Average rate of eMBB and URLLC traffic versus average URLLC load for the proportional-fair sharing algorithm and the heuristic online algorithm.

Fig. 3.
figure 3

Sum data rates of eMBB users versus the reliability levels of URLLC traffic for the proportional-fair sharing algorithm and the heuristic online algorithm.

Fig. 4.
figure 4

The reliability at 1 ms latency versus average load of URLLC for the proportional-fair sharing algorithm and the heuristic online algorithm.
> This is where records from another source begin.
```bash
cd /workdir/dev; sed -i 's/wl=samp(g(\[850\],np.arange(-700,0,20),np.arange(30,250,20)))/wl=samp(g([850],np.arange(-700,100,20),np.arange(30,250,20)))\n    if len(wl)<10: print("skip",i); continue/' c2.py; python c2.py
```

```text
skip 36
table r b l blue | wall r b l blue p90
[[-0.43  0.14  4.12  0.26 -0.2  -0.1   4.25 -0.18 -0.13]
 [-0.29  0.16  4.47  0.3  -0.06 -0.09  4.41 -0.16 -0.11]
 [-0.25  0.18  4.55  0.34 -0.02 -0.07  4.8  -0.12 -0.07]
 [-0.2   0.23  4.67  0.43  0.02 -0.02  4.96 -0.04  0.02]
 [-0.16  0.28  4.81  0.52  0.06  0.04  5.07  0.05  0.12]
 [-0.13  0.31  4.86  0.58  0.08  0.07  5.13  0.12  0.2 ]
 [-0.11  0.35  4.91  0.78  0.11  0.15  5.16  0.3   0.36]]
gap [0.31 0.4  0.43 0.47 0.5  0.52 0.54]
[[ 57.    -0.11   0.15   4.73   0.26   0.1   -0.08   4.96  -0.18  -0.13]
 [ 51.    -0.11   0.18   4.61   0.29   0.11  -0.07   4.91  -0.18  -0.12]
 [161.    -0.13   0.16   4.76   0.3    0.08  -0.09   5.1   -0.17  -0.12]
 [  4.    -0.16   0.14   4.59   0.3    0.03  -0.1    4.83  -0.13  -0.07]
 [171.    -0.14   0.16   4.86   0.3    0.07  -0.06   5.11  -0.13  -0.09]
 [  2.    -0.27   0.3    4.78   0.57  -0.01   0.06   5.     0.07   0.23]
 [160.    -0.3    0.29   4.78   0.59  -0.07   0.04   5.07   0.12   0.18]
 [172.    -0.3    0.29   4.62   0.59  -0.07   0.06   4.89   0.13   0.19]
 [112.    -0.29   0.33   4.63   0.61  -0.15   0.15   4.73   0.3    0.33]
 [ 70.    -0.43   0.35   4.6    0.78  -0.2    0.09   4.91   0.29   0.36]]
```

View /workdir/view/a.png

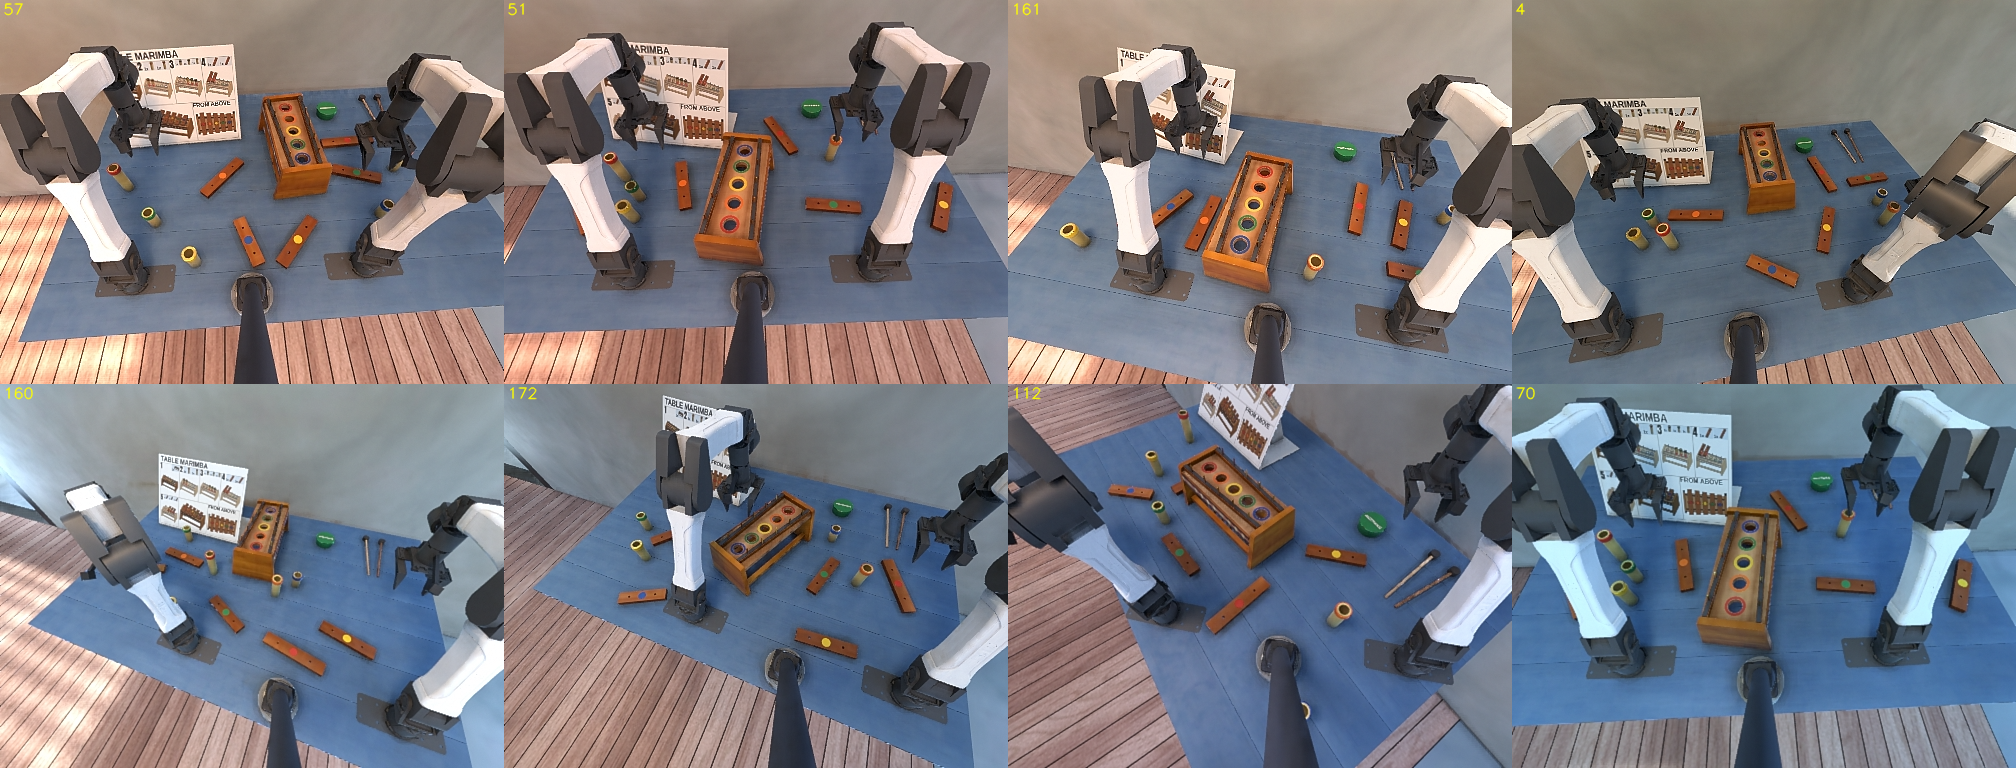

Finally, the reliability levels at 1 ms latency for different URLLC loads was studied for both scheduling policies. Figure 4 shows the reliability at 1 ms latency versus different URLLC loads for both scheduling policies. It can be seen from the figure that the use of the proposed scheduling algorithm allows reliability to be increased by approx. 15–20%, regardless of the URLLC traffic load.

6 Conclusion

In this paper, the problem of reliability enhancement in the 5G cellular network was studied. An optimal resource allocation policy is proposed to maximise the reliability. Via simulation, the achievable reliability of the network with the proposed resource allocation policy was used. In particular, the achievable reliability obtained using standard methods was compared with the reliability obtained by applying the proposed solution of maximising the reliability in the studied model. Significant performance differences between these reliabilities are observed, which confirm the necessity and contribution of this paper.